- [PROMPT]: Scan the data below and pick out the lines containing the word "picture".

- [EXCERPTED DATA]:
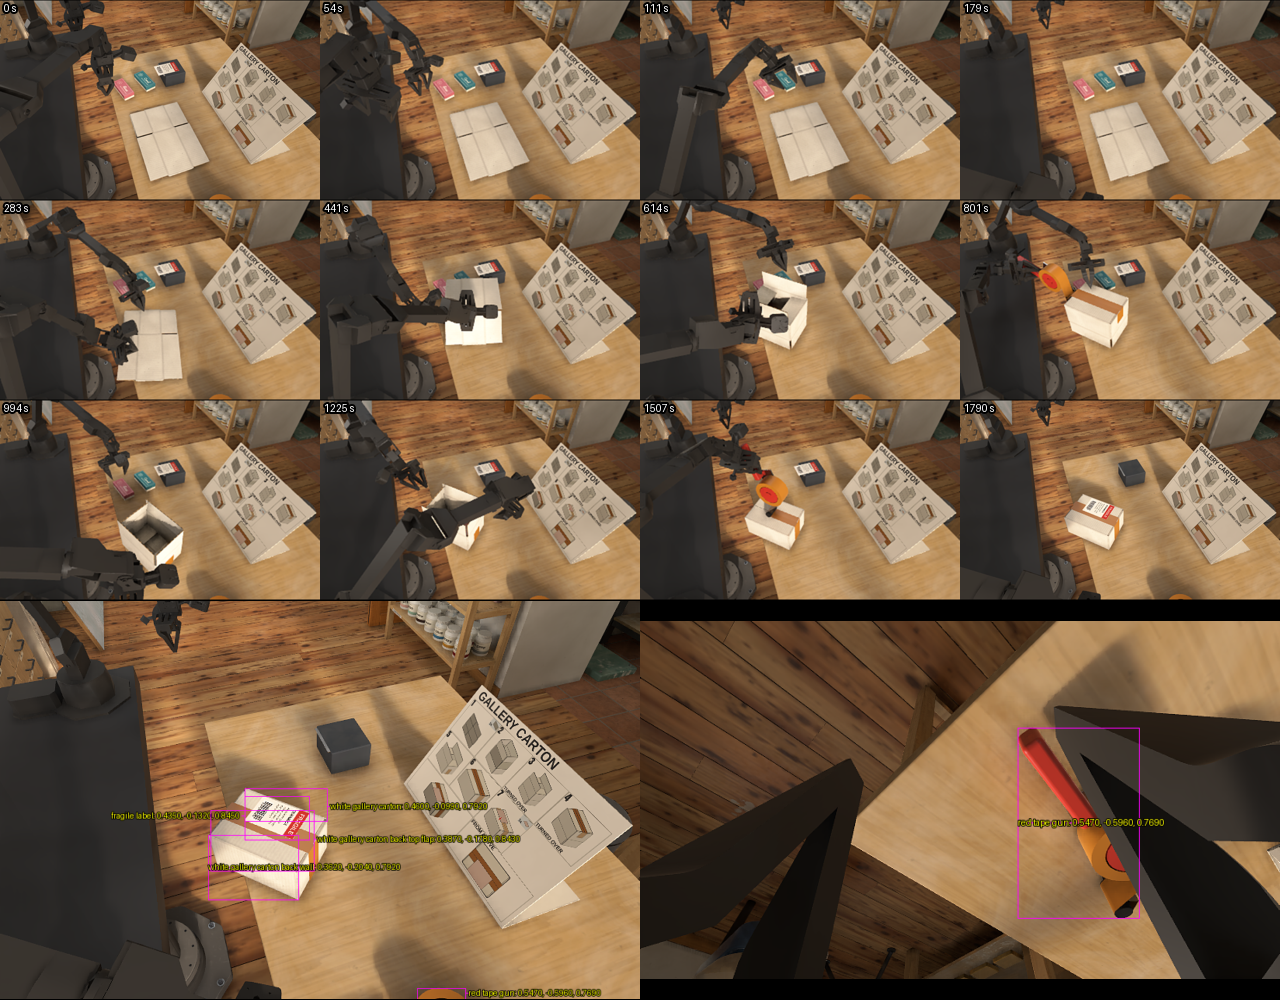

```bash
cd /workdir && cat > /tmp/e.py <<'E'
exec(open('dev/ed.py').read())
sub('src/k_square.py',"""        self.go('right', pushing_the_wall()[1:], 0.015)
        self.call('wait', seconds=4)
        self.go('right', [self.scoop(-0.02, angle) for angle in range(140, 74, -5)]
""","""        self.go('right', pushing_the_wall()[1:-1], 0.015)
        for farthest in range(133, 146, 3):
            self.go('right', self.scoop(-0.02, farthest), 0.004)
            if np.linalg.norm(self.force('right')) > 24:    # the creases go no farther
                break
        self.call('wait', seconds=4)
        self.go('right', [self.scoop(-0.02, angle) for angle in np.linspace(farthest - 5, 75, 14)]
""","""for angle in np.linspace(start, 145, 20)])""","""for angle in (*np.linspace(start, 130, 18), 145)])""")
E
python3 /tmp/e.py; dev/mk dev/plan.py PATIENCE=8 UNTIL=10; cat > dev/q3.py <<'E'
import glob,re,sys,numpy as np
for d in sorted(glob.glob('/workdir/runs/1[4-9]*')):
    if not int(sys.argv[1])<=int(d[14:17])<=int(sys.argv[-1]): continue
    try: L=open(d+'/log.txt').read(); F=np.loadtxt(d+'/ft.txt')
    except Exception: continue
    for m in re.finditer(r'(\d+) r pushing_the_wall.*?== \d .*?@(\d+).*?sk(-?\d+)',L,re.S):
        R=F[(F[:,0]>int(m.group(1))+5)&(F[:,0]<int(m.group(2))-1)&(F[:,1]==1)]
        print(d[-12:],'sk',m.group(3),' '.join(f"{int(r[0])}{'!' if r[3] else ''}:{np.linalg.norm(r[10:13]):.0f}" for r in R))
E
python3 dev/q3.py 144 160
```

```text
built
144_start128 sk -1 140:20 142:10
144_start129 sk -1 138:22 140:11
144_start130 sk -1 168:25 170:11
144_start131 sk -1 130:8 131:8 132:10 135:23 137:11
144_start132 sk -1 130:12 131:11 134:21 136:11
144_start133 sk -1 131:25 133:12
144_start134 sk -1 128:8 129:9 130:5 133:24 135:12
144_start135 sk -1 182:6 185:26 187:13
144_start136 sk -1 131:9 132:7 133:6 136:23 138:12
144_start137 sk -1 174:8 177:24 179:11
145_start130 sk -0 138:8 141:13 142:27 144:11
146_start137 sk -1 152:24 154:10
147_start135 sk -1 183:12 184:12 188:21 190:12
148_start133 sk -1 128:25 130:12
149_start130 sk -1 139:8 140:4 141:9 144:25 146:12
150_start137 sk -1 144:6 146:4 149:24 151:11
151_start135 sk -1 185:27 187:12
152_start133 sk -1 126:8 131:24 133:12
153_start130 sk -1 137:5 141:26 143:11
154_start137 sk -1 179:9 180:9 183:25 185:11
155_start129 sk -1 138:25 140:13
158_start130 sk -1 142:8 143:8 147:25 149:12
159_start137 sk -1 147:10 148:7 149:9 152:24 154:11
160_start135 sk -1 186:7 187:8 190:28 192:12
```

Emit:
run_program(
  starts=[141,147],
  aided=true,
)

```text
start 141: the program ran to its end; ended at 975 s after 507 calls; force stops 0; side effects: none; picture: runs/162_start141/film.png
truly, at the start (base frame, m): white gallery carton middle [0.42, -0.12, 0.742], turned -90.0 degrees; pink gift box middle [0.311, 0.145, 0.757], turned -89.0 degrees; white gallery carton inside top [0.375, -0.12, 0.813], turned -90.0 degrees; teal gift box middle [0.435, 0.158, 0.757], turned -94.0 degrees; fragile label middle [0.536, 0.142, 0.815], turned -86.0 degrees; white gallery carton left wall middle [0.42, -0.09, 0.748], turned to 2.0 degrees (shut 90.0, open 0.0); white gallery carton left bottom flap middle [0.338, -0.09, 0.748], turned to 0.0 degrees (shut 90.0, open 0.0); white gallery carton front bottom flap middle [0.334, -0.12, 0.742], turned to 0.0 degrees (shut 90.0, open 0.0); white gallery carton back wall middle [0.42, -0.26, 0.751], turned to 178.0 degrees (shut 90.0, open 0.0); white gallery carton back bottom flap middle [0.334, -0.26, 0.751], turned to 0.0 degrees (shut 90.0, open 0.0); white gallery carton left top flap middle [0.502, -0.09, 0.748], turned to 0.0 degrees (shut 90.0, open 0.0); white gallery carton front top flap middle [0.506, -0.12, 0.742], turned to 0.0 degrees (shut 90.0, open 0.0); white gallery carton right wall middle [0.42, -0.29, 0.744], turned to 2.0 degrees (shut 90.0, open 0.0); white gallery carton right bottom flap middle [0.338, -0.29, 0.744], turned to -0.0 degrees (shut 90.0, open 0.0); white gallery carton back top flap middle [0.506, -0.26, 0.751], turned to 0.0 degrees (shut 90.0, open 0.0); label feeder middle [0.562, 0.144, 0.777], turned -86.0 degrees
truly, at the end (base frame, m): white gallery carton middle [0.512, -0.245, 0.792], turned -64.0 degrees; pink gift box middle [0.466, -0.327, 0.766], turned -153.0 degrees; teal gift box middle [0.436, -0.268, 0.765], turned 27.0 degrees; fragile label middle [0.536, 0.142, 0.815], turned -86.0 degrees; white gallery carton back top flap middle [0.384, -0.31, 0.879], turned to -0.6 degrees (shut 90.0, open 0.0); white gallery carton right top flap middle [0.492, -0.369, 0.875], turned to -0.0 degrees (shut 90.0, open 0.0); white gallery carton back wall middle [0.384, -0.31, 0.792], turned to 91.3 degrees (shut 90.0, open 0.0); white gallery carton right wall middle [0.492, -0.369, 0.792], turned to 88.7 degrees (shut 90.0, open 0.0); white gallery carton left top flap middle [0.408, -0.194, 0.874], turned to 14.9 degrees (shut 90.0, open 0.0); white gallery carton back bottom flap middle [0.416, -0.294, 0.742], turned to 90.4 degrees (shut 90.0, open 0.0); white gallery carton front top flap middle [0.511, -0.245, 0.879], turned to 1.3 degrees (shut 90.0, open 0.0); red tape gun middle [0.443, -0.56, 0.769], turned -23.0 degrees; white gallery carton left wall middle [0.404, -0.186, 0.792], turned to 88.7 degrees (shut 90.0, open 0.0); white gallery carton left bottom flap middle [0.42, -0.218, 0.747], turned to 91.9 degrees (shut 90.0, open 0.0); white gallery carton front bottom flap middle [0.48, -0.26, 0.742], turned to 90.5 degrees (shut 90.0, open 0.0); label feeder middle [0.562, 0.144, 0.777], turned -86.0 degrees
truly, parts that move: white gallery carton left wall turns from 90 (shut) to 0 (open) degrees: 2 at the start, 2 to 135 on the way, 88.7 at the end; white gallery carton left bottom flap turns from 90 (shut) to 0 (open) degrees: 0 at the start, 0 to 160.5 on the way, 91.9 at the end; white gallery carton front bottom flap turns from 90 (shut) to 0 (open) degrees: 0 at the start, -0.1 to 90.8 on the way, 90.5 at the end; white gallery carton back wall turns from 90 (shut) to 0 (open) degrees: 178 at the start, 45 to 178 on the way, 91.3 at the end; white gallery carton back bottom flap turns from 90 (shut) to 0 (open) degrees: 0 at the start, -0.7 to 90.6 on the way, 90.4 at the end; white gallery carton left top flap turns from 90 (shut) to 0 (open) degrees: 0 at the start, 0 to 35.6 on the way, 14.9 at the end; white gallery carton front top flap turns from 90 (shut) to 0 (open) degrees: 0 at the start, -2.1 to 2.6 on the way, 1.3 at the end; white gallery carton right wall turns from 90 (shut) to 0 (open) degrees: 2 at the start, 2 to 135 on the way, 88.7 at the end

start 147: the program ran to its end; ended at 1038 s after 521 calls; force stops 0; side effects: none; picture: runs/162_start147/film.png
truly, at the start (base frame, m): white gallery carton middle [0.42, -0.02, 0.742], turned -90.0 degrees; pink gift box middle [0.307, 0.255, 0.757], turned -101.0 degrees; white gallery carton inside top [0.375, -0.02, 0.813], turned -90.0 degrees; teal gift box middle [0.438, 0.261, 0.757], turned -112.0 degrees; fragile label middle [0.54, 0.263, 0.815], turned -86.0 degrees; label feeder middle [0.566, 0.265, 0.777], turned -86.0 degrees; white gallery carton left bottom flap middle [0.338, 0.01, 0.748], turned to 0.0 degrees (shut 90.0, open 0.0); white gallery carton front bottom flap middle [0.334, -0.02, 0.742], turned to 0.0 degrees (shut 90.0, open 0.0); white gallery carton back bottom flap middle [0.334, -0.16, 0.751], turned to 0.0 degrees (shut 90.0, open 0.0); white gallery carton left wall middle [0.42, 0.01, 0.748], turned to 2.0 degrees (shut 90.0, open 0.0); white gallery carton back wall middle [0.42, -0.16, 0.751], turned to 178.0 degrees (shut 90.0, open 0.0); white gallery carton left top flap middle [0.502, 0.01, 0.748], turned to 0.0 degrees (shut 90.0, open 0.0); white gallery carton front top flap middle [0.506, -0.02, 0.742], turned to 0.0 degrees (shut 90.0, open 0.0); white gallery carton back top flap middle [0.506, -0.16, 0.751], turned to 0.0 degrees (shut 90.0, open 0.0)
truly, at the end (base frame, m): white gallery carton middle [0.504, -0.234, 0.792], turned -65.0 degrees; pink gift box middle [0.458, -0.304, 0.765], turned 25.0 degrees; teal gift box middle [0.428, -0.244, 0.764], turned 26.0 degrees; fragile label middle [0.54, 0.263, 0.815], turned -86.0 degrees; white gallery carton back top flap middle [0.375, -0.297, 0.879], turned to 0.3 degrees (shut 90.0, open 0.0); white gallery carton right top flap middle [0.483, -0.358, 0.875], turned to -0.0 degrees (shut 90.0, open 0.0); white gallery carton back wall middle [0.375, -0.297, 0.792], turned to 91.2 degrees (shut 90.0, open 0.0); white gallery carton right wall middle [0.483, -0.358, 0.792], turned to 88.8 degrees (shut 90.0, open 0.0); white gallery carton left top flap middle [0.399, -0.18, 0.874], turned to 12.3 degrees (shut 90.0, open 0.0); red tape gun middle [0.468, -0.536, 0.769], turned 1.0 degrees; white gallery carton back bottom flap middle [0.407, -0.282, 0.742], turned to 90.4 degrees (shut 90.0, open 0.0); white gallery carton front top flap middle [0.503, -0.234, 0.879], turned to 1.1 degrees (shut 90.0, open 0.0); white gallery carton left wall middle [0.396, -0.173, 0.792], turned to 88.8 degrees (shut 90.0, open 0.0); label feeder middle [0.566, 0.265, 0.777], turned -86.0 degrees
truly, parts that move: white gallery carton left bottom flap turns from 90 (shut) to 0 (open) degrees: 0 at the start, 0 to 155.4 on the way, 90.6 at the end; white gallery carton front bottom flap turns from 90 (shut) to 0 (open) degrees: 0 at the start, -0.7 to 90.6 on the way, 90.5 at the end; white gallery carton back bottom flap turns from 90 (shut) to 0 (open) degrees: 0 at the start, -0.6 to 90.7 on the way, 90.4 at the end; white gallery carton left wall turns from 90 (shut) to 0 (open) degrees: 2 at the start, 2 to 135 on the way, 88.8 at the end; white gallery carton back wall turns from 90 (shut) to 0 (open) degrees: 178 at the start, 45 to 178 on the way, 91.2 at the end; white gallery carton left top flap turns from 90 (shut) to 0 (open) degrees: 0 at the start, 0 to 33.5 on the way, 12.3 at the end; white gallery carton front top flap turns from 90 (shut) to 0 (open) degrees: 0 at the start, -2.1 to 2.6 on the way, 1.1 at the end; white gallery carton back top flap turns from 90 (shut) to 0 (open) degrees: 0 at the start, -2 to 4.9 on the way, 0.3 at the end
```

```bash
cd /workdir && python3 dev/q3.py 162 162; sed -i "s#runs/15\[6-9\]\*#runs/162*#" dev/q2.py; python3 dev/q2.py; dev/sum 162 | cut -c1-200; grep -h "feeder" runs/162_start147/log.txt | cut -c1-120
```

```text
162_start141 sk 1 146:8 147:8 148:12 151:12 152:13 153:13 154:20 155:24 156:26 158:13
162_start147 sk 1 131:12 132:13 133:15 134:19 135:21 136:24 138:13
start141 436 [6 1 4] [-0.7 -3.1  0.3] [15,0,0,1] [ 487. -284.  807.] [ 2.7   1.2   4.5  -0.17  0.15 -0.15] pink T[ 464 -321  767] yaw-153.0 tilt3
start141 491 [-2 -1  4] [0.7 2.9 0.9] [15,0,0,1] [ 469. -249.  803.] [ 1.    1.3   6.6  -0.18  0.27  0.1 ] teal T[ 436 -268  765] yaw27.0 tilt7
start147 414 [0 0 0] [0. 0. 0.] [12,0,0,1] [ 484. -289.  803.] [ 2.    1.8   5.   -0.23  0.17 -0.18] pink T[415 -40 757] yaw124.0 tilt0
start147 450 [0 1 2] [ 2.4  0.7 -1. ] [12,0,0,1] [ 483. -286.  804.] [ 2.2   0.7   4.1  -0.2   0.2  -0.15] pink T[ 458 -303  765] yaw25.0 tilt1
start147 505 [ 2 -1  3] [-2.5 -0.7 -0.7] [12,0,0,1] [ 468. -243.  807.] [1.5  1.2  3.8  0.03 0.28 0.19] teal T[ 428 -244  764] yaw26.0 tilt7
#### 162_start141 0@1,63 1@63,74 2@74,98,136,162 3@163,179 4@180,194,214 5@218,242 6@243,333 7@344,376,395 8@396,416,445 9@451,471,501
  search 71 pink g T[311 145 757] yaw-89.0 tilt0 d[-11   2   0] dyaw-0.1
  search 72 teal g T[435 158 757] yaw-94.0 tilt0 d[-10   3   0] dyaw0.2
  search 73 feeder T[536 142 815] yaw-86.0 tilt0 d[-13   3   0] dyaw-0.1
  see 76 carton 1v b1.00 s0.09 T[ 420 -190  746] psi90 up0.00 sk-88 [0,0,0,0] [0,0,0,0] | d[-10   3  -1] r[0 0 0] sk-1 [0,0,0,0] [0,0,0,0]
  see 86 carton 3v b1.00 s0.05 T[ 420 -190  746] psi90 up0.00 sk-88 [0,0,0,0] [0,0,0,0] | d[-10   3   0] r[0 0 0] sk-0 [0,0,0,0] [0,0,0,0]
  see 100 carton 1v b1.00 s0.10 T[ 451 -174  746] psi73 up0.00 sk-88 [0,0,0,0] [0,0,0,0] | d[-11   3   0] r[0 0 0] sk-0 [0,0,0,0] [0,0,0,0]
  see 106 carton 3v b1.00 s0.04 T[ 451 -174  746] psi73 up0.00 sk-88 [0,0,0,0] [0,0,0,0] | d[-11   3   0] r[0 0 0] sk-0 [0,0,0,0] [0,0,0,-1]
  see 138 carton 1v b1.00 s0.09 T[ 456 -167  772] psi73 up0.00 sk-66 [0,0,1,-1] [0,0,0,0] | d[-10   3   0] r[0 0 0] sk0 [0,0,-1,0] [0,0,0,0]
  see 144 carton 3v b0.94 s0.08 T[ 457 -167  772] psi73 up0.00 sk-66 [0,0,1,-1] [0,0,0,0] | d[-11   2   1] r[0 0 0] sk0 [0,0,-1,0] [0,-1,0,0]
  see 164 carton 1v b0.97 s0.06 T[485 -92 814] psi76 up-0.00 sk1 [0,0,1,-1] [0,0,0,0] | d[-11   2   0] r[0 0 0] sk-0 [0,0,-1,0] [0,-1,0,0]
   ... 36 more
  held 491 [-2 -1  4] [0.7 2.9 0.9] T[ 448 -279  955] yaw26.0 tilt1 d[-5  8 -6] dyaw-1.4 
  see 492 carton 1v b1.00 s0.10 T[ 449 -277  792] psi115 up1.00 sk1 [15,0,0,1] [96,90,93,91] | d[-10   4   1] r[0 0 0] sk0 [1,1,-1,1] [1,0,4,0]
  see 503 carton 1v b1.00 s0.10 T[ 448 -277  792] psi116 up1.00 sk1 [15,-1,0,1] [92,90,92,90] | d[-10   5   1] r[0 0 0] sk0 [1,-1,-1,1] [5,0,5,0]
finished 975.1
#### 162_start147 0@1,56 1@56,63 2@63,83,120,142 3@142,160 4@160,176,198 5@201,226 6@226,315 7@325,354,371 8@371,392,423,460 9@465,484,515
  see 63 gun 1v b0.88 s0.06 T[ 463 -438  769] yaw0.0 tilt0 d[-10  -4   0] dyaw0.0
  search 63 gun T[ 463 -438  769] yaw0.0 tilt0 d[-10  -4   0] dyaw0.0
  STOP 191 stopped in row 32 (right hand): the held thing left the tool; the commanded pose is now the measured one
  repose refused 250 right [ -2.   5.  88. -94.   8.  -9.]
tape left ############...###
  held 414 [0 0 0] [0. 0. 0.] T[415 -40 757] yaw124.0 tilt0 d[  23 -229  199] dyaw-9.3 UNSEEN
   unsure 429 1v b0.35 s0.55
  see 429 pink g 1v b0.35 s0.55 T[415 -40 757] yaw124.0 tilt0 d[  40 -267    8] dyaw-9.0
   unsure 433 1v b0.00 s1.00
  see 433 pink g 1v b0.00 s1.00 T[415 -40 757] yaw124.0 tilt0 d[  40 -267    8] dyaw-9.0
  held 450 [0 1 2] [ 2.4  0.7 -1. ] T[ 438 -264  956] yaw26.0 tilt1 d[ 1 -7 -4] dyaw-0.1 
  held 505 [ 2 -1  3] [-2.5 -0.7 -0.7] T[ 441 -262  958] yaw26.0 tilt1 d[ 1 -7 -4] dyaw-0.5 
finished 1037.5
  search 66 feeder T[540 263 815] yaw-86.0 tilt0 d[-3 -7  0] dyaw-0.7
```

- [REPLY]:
start 141: the program ran to its end; ended at 975 s after 507 calls; force stops 0; side effects: none; picture: runs/162_start141/film.png
start 147: the program ran to its end; ended at 1038 s after 521 calls; force stops 0; side effects: none; picture: runs/162_start147/film.png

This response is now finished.